By Richard ArnesonIt’s one of those “Do you remember where you were when…?” questions, at least for those at least fifty-years-old. And it didn’t just affect those in northern, hockey-friendly states. People as far south as Texas stopped their cars at the side of the road and began honking their car horns, then breaking into The Star-Spangled Banner and America the Beautiful while passing motorists sprayed them with wet grime. It was Friday, February 22nd when radios nationwide announced that the impossible had occurred at the 1980 Winter Olympics in Lake Placid, NY—the United States hockey team, comprised primarily of college-aged amateur athletes, had just defeated the Soviet Union Red Army team, considered by most familiar with the sport as the best hockey team of all time. The closing seconds, announced worldwide by legendary sportscaster Al Michaels, became arguably the most well-known play-by-call in sports history: “11 seconds, you’ve got 10 seconds, the countdown going on right now! Morrow, up to Silk. Five seconds left in the game. Do you believe in miracles? YES!”
Legendary for several reasonsThe game, which Sports Illustrated named the greatest sporting event in American history, is legendary for other reasons, as well. The TV broadcast of the game actually occurred later that evening during prime time on ABC, and was part of the first television transmission that utilized fiber optics. While it didn’t deliver the primary TV transmission, it was used to provide backup video feeds. Based on its success, it became the primary transmission vehicle four (4) years later at the 1984 Winter Olympics in Lilliehammer, Norway.

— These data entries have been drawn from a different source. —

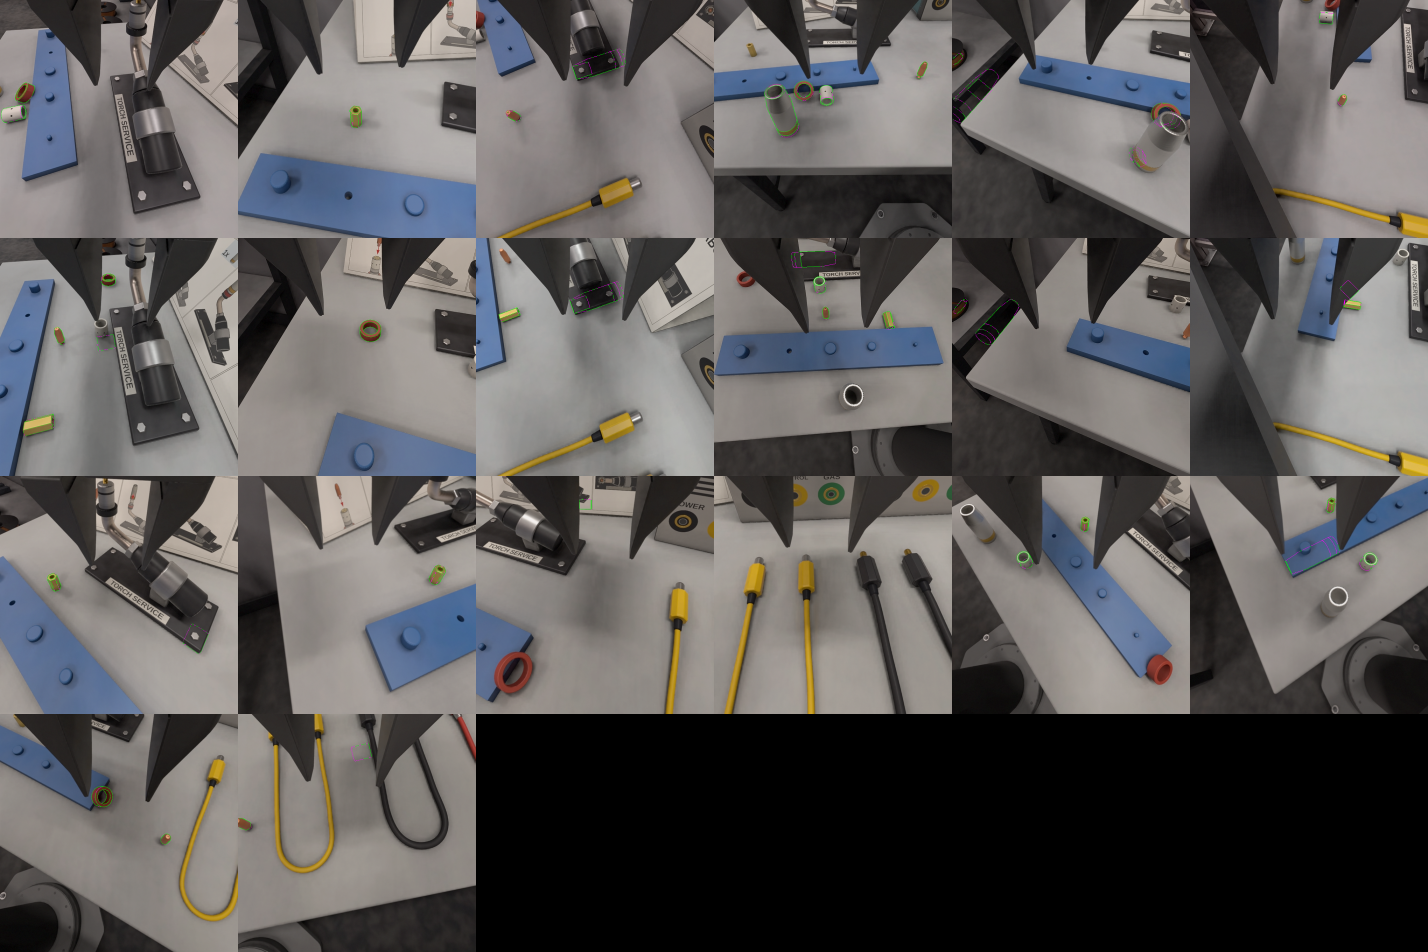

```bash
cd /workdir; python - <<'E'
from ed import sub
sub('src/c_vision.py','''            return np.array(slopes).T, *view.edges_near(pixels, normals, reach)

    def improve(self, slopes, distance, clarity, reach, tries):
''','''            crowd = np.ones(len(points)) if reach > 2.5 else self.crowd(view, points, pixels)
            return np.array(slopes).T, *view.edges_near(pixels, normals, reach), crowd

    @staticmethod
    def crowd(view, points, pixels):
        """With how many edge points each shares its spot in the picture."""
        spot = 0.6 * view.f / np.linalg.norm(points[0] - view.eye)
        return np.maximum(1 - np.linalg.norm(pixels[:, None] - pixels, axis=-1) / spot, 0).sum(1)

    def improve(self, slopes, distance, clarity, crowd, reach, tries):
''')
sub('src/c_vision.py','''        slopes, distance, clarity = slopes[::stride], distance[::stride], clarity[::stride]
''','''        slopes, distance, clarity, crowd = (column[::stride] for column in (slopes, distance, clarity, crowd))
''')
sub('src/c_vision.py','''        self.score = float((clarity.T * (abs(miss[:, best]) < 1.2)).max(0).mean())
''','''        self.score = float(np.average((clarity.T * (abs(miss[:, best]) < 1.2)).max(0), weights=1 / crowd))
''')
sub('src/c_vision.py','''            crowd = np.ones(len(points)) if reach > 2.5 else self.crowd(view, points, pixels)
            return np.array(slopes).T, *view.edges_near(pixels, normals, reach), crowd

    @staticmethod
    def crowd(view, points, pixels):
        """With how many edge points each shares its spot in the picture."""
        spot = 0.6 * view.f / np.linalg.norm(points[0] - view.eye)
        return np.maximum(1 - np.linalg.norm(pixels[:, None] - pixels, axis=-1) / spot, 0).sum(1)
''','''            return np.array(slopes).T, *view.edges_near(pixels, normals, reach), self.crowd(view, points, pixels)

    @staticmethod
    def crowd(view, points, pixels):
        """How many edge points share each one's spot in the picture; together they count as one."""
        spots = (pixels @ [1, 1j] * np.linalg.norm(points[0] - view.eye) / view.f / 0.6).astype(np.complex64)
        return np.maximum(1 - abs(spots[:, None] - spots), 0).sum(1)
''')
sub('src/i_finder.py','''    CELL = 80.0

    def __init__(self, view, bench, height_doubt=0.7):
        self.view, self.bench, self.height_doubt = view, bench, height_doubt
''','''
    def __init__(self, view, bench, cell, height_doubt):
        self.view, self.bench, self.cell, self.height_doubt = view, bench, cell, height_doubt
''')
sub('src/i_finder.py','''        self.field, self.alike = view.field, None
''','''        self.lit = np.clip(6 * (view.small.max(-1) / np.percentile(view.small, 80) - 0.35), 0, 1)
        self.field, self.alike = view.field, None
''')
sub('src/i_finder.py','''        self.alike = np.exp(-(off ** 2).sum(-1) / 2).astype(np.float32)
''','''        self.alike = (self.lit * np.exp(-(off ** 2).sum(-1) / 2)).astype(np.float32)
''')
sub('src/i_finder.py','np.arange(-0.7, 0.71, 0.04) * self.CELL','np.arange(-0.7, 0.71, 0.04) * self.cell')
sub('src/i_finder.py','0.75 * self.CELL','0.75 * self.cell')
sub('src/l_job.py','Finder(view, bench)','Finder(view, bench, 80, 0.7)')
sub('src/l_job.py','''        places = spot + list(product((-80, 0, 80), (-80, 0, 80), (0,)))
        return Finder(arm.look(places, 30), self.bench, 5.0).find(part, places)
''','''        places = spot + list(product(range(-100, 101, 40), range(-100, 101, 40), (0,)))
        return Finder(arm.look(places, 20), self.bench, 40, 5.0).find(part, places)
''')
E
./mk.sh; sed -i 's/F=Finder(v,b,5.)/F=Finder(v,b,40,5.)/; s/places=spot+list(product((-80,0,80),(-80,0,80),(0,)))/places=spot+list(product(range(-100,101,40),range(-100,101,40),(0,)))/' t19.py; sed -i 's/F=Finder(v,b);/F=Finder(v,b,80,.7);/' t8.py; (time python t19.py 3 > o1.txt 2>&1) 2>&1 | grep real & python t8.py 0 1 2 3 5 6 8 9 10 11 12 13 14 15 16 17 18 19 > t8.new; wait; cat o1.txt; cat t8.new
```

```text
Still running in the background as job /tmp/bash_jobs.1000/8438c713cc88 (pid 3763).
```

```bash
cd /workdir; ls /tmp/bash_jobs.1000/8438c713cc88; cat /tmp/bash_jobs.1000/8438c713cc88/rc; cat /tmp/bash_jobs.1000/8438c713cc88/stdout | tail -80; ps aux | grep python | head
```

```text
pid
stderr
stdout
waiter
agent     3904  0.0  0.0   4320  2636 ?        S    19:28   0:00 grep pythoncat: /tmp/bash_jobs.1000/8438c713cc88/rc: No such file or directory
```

Why fiber optics will be around―foreverIt’s no wonder fiber optics carries the vast majority of the world’s voice and data traffic. There was a time (late 1950’s) when it was believed satellite transmission would be the primary, if not exclusive, means for delivering worldwide communications. It wasn’t the Olympics, but a 1959 Christmastime speech by President Eisenhower to allay Americans’ Cold War fears that was the first delivered via satellite. But if you’re a user of satellite television, you’ve certainly experienced network downtime that comes with heavy cloud cover or rain. And wireless communications, such as today’s 4G technology (5G will be commercially available in 2020), requires fiber optics to backhaul data from wireless towers back to network backbones, which is then delivered to its intended destination via…fiber optics. The question regarding fiber optics has been debated for years: “Will any technology on the horizon replace the need for fiber optics?” Some technologists (although there appears to be few) say yes, but most say no―as in absolutely no. Line of sight wireless communications are an option, and have been around for years, but deploying them in the most populated areas of the country―cities―is impractical. If anything stands between communicating nodes, you’ll be bouncing your signal off a neighboring building. Not effective. Facebook will begin trials in 2019 for Terragraph, a service they claim will replace fiber optics. Sure, it might in some places, such as neighborhoods, but is only capable of transmitting data to 100 ft. or less. It’s the next generation of 802.11, but, while it’s capable of transmitting data at speeds up to 30 Gbps, it’s no option for delivering 1’s and 0’s across oceans. Fiber is fast, it’s durable, and it lasts a long time. Yep, fiber optics will be around for a while.
Did you know?
- Fiber optics can almost travel at the speed of light, and isn’t affected by EMI (electromagnetic interference).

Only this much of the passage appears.